EDITORIAL


https://doi.org/10.5005/jp-journals-10071-24394
Indian Journal of Critical Care Medicine
Volume 27 | Issue 1 | Year 2023

Multidrug Resistance: The Growing Menace in PICU


Shrishu R Kamathhttps://orcid.org/0000-0002-8030-1094

Department of Pediatric Intensive Care Unit, SIMS Hospital, Chennai, Tamil Nadu, India

Corresponding Author: Shrishu R Kamath, Department of Pediatric Intensive Care Unit, SIMS Hospital, Chennai, Tamil Nadu, India, Phone: +91 44-42010123, e-mail: shrishu@yahoo.com

How to cite this article: Kamath SR. Multidrug Resistance: The Growing Menace in PICU. Indian J Crit Care Med 2023;27(1):6–7.

Source of support: Nil

Conflict of interest: None

Received on: 26 December 2022; Accepted on: 27 December 2022; Published on: 31 December 2022

Keywords: Antimicrobial agents, Antibiotic stewardship, Multidrug resistance.

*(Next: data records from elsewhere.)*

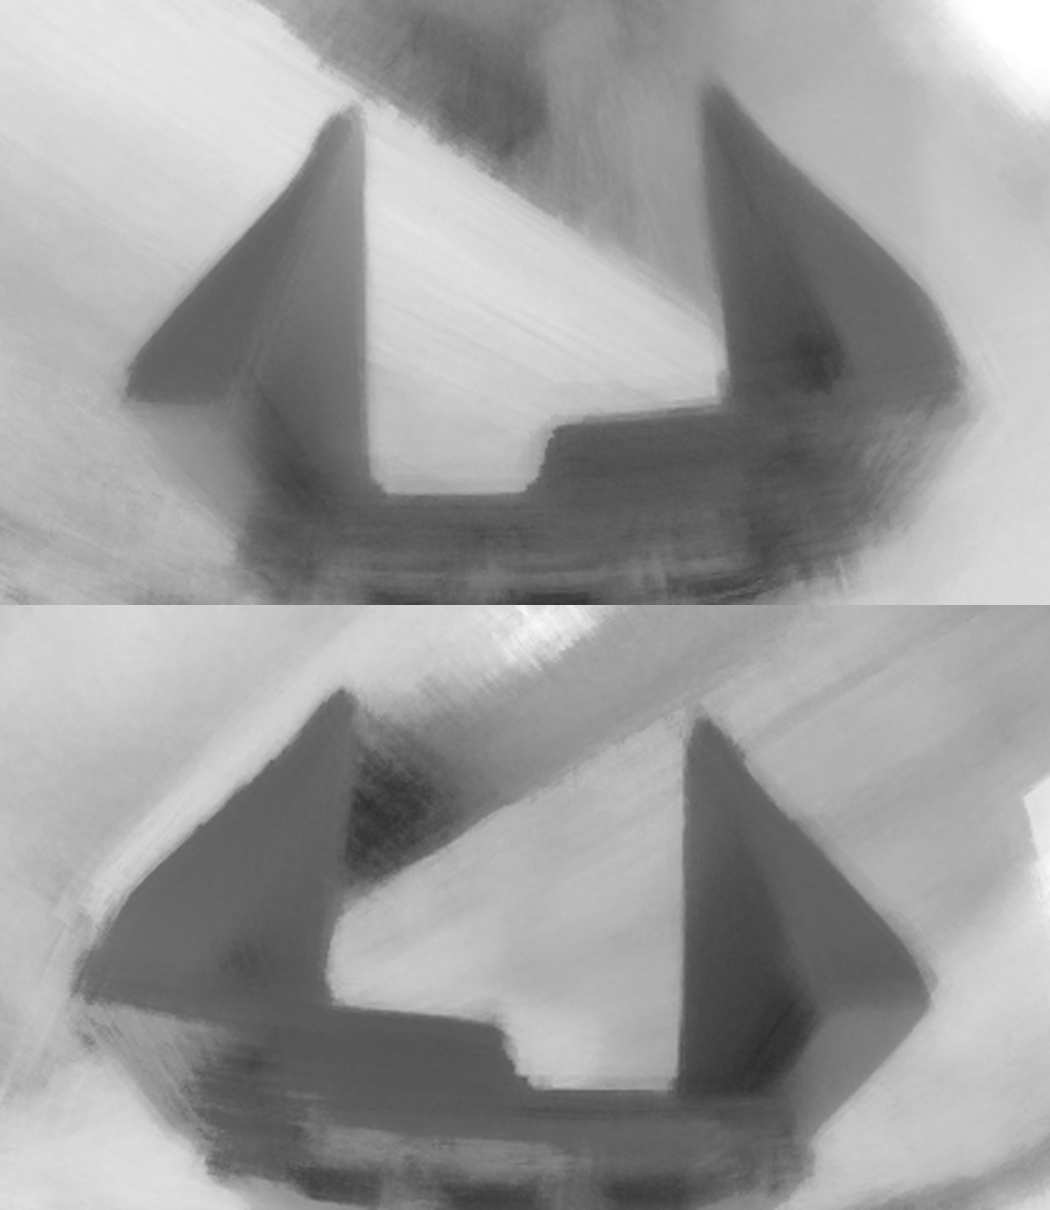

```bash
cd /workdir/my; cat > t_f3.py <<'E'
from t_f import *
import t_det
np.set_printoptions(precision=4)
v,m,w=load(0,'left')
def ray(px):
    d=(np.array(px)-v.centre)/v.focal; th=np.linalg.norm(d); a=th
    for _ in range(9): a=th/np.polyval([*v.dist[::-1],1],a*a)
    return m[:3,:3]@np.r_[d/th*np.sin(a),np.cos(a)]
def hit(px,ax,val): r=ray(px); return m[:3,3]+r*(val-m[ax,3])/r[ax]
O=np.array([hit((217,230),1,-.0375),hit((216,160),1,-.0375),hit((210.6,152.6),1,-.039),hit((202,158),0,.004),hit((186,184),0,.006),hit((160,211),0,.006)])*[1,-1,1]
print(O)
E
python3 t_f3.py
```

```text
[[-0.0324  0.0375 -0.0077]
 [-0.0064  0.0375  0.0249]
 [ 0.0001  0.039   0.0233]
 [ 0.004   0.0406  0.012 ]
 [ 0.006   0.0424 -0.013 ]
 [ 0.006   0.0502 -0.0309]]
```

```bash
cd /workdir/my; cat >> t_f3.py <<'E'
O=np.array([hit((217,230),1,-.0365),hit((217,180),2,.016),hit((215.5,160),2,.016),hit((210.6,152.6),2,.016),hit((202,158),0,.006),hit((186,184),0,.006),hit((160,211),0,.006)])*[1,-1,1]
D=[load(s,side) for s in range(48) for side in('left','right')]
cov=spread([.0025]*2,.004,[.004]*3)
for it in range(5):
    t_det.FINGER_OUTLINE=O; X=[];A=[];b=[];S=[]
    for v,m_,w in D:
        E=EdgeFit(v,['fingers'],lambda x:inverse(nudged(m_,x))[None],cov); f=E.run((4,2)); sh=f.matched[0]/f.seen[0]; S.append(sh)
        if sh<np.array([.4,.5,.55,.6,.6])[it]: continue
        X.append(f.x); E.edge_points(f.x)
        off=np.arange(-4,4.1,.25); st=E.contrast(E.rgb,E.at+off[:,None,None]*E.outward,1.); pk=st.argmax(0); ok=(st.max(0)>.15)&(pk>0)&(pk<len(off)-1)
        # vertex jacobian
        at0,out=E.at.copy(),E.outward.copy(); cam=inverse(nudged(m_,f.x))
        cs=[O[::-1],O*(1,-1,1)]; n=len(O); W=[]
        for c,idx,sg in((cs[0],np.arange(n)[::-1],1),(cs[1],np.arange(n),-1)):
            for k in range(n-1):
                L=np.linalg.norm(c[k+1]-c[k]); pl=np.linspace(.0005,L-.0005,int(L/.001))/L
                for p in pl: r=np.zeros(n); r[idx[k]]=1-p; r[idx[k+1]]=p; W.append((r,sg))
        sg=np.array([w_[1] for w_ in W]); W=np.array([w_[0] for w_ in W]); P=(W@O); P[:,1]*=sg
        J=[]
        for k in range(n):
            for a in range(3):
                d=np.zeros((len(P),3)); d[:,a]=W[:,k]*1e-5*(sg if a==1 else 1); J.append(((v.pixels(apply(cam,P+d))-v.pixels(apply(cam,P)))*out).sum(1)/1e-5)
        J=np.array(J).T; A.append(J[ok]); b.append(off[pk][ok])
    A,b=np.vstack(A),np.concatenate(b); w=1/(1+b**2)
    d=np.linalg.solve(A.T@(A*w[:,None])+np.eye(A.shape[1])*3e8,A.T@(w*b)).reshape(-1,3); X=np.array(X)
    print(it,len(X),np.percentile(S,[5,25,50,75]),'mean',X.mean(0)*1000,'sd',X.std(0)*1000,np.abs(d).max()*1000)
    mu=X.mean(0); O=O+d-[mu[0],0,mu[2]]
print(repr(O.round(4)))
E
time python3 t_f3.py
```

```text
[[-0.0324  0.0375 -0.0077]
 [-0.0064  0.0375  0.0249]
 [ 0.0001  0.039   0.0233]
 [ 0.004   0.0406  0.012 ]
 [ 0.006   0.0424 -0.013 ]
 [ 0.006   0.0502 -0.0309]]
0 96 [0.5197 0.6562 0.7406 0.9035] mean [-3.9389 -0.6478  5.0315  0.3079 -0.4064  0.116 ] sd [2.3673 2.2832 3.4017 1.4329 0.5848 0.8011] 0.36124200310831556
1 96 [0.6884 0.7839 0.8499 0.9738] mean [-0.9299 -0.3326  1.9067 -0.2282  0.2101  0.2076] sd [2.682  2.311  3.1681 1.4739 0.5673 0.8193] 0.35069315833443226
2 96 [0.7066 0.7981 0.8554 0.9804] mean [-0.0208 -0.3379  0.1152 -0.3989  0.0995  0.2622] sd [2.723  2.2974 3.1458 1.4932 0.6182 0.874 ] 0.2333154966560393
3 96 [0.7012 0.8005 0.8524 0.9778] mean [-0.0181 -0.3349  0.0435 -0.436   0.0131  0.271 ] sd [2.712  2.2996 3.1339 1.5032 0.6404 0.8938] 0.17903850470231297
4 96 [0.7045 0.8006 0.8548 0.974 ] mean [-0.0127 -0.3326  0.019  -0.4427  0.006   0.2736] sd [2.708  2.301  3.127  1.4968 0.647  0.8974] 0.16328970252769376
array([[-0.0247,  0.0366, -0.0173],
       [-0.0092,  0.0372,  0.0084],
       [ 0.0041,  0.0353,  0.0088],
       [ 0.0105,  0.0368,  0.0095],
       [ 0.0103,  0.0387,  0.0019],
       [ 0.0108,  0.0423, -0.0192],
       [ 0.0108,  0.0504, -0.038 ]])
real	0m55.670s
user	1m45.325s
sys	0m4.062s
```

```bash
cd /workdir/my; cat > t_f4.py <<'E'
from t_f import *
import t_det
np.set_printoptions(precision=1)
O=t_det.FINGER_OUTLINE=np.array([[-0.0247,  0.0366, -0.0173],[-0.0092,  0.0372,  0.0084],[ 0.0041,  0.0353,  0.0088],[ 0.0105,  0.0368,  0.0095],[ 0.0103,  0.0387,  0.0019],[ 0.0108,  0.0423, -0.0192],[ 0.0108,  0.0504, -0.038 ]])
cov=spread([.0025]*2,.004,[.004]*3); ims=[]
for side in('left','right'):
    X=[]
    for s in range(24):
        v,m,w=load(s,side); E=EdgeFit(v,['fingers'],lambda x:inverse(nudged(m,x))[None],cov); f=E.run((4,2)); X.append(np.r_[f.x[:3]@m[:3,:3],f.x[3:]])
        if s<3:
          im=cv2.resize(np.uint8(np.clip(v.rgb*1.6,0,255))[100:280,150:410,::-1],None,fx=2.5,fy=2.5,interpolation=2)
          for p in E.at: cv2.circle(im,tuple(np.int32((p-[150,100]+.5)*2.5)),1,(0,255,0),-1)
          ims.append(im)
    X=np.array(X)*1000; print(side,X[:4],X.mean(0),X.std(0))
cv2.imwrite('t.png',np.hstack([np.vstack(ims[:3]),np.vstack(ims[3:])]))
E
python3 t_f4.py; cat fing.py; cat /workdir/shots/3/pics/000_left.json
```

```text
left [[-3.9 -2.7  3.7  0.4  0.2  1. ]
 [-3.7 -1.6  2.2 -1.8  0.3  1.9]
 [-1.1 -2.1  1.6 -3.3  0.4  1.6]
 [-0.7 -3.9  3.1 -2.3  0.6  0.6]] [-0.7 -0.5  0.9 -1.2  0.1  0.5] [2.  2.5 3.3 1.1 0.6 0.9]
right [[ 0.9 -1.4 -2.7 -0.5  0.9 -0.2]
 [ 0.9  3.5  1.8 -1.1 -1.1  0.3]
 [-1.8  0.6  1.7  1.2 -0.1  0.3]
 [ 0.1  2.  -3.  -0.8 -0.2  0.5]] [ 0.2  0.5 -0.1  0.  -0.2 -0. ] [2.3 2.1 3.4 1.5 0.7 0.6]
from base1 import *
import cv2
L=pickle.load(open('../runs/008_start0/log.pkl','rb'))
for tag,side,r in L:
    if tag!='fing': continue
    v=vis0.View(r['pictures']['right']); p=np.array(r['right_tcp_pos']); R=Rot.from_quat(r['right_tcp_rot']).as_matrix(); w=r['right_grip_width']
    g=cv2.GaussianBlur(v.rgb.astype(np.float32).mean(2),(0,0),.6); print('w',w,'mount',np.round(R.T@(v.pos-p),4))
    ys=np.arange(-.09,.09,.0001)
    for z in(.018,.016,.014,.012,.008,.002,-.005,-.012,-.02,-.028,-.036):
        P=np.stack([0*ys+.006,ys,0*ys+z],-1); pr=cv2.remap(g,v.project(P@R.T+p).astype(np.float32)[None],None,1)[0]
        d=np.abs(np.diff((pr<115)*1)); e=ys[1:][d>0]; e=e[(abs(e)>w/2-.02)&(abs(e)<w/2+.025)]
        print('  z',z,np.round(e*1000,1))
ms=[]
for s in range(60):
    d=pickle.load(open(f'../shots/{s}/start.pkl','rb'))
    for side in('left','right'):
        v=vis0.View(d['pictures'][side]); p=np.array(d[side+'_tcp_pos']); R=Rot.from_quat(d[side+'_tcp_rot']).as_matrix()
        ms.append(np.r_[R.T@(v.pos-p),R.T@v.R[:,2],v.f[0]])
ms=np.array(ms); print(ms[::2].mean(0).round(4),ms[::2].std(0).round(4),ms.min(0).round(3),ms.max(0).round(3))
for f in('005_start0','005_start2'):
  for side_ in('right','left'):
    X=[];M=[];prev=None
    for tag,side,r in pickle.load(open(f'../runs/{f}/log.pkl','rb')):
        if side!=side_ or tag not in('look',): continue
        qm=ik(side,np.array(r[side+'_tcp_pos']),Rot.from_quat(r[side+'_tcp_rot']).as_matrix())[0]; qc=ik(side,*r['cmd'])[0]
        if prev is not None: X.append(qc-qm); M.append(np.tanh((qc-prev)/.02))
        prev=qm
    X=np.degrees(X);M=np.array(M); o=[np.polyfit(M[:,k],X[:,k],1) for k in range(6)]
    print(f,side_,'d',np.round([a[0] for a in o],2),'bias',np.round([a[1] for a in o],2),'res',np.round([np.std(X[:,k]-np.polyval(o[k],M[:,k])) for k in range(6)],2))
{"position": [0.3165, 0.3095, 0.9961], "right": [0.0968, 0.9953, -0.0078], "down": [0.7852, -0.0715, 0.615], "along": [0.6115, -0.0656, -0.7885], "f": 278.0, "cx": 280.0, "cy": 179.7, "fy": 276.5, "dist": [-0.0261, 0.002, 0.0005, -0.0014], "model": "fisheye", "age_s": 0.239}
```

Antibiotic resistance in bacteria is obtained through various mechanisms, either genetic or acquired. Antibiotic resistance is a problem that plagues every ICU irrespective of the types of cases in it. These “superbugs” with antimicrobial resistance have emerged as one of the leading public health threats of the 21st century. The Review on Antimicrobial Resistance, commissioned by the UK Government, argued that AMR could cause an overall mortality of 10 million people per year by 2050. The spread of MDR organisms is an urgent issue requiring a global, coordinated action plan to address.15

Most antibiotic resistance is hospital-acquired, but few types of resistance are even passed on to community-acquired organisms—this is quite alarming. The ICU is the epicenter of this crisis of antimicrobial resistance in hospitalized patients, and the number of these bacteria is increasing with each passing day.

Newborn babies, infants, and children are substantially affected by antimicrobial resistance. Globally, infectious diseases remain a major cause of morbidity and mortality in children, and an estimated 2,14,000 newborn babies died from drug-resistant bacterial infections in 2015. The evidences supporting pediatric MDR infections compared to adults are very few.6,7

In the current issue of the journal, Patel et al. describe the incidence of MDR organisms in pediatric patients admitted to neurointensive care.8 They report 17.3/1000 patient days as the overall incidence of MDR infections in pediatric patients admitted to neurointensive care. MDR Klebsiella pneumoniae was the commonest pathogen (38.7%) isolated in this study followed by MDR Pseudomonas aeruginosa (22.5%) and MDR Escherichia coli (12.9%). The factors they associate include the length of stay in the neurosurgical ICU, ventilation >5 days duration with cardiac and respiratory comorbidities, and invasive emergency surgery with poor nutrition status. They also cite that the relatively underdeveloped immune system may be a factor for the same.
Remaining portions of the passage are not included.